Roberts knows he and his liberal judge colleagues could lose the narrative. Fast.
A new tweet from SWC:
Frustration only justifies blowing off steam, particularly where the Admin is generally winning at the next level.
Yes, the judges imposing the TROs are reflecting their partisanship.
But we set ourselves on this course when nominating and confirming clear partisans at the trial court level became the name of the game in judicial confirmations. The GOP started this -- justifiably so in my view -- with the influence of the Federalist Society's involvement in the process beginning with the Bush Admin.
The Obama Admin and Biden Admin followed suit, with the Biden Admin going "All-In" on DEI criteria which insured that the most extreme wings of the Dem progressive coalition would all have oversized representation at the trial court level.
What we are seeing from these activist judges is their partisanship leading them to engineer outcomes that suit their political world views.

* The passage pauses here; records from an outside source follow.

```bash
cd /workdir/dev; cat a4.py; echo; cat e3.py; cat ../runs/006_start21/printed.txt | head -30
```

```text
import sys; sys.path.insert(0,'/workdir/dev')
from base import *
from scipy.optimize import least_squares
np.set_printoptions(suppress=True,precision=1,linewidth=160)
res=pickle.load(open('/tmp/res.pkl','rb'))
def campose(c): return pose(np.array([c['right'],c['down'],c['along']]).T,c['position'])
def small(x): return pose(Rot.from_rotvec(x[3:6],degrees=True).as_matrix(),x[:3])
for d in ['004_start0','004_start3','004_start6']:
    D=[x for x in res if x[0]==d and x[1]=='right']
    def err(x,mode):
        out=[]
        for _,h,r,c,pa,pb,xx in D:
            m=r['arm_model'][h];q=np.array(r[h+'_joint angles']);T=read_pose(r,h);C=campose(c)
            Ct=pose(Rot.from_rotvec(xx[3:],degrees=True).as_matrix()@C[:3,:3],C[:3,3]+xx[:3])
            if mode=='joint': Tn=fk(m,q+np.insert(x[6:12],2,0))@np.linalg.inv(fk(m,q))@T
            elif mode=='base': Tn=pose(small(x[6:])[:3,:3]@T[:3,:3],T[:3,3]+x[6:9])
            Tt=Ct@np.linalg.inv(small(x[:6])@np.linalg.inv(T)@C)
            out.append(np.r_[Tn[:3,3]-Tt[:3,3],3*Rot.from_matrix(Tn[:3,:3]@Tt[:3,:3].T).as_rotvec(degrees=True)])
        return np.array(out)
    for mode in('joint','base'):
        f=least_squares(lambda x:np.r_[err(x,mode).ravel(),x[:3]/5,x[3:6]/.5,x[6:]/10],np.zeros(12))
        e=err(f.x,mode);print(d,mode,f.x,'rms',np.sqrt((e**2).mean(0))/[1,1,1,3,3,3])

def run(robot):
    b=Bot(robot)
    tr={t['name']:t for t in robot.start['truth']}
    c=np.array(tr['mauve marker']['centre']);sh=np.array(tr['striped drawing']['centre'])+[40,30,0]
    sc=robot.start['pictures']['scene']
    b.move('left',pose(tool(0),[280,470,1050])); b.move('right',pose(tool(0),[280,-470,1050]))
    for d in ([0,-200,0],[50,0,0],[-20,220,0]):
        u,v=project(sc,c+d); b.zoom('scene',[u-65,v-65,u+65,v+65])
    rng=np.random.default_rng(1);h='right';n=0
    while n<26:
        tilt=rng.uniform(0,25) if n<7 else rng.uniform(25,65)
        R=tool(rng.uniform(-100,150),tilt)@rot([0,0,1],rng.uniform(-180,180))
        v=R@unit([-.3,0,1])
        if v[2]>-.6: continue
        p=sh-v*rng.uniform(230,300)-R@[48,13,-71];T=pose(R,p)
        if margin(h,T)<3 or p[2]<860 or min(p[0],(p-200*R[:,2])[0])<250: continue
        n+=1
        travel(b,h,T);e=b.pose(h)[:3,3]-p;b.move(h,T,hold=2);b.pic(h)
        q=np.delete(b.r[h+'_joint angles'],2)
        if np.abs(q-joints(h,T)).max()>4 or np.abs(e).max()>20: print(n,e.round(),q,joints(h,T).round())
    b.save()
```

It is quite likely the various circuit courts of appeal are going to unwind most of these lower court decisions -- and I think most of these district judges actually recognize this. In that regard, what they are doing is lawless performance art but it advances the narrative that the Trump Admin is acting in a lawless capacity.
We can look back at many of the confirmation proceedings of some of these nominees, and also look at their backgrounds before they were nominated -- many are manifestly unsuited for their positions. But they "checked the boxes" for the DEI priorities that drove the decision-making.